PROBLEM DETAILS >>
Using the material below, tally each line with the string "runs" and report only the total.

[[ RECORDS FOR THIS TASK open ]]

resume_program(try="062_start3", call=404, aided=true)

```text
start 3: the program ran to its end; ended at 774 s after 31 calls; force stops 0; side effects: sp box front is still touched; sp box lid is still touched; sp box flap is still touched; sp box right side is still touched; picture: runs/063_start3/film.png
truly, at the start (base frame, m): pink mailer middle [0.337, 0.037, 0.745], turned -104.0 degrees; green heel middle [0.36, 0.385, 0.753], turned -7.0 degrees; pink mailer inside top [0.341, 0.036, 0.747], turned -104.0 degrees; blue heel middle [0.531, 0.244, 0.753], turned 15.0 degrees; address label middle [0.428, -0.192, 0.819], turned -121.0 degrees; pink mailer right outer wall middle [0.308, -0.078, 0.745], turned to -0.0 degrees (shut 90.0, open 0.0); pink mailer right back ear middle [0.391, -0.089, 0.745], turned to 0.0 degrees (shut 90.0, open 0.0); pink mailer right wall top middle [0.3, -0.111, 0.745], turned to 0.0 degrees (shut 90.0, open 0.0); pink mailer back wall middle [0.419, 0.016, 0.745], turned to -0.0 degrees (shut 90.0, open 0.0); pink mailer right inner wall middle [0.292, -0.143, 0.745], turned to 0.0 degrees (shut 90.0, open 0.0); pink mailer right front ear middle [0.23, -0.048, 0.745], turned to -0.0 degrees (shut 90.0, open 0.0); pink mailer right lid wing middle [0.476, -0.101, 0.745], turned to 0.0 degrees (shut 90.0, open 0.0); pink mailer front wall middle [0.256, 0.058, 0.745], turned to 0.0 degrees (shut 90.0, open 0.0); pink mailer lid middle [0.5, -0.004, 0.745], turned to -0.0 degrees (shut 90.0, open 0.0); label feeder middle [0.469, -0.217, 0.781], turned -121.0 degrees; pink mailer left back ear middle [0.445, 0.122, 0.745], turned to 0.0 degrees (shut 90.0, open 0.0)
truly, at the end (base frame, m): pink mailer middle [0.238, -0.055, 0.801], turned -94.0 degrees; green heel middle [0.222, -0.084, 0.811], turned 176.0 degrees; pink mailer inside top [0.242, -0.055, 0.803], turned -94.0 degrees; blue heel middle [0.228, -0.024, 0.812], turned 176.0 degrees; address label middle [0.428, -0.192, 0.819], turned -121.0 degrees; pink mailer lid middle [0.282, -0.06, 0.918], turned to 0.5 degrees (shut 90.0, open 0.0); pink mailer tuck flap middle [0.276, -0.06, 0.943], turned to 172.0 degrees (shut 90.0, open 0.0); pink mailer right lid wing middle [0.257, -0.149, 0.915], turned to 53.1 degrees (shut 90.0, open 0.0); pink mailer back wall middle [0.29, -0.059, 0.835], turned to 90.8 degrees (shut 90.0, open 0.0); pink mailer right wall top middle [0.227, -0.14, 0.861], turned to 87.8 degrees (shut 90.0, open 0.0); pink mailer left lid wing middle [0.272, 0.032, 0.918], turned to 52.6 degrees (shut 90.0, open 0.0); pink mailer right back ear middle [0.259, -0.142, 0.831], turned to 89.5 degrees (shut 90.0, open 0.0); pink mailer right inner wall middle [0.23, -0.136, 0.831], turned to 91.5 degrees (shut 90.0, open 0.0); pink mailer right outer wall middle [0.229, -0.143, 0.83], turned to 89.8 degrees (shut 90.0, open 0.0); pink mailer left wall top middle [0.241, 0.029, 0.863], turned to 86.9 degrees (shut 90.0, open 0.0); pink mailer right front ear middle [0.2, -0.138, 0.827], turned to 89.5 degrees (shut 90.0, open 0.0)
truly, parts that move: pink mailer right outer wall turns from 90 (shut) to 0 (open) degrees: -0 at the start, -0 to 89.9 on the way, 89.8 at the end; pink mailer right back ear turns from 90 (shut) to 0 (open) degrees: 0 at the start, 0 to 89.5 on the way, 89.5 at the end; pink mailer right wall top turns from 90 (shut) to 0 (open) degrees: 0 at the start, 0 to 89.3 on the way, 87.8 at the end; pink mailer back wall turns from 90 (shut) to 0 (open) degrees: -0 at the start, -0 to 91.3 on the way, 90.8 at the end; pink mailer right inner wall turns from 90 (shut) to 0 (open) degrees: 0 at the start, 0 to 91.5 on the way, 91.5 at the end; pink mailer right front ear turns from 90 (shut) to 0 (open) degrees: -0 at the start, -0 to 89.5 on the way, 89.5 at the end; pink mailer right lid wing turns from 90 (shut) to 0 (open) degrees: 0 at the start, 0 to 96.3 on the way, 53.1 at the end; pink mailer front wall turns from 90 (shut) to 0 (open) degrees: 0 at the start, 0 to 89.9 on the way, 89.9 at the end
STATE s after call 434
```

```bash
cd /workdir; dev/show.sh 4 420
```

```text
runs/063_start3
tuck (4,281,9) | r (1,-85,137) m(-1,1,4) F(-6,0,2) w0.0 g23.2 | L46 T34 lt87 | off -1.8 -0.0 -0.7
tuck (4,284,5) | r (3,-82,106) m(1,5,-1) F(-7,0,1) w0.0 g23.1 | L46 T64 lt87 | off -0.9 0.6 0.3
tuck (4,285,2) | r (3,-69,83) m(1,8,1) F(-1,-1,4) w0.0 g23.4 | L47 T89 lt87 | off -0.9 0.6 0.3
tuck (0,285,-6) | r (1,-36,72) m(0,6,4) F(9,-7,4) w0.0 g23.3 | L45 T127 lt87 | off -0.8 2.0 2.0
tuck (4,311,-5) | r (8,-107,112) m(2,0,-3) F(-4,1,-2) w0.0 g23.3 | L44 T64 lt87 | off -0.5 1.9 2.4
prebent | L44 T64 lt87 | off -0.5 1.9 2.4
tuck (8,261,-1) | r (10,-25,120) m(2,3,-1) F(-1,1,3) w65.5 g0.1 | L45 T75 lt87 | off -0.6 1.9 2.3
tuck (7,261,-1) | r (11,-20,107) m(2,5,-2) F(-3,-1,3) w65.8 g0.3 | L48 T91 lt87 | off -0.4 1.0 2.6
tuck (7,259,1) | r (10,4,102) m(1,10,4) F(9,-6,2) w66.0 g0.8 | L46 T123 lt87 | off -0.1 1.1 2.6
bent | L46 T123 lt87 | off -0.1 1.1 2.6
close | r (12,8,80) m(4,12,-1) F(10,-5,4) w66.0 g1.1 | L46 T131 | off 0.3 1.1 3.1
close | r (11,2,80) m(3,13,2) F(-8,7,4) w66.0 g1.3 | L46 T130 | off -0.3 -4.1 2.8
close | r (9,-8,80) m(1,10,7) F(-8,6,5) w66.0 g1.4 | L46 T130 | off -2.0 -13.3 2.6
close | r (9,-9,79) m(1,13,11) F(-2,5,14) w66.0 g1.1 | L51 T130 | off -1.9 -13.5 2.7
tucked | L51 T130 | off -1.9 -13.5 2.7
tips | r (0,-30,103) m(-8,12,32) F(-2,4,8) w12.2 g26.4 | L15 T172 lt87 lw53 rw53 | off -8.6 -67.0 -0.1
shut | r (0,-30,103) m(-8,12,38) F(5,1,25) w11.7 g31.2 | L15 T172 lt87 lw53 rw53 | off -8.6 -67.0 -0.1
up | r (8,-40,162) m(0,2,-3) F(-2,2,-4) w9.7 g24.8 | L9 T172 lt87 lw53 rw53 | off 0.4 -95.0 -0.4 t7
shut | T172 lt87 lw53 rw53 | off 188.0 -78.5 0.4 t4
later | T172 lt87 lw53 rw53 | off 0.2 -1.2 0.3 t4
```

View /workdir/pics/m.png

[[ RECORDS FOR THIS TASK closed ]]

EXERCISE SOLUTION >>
2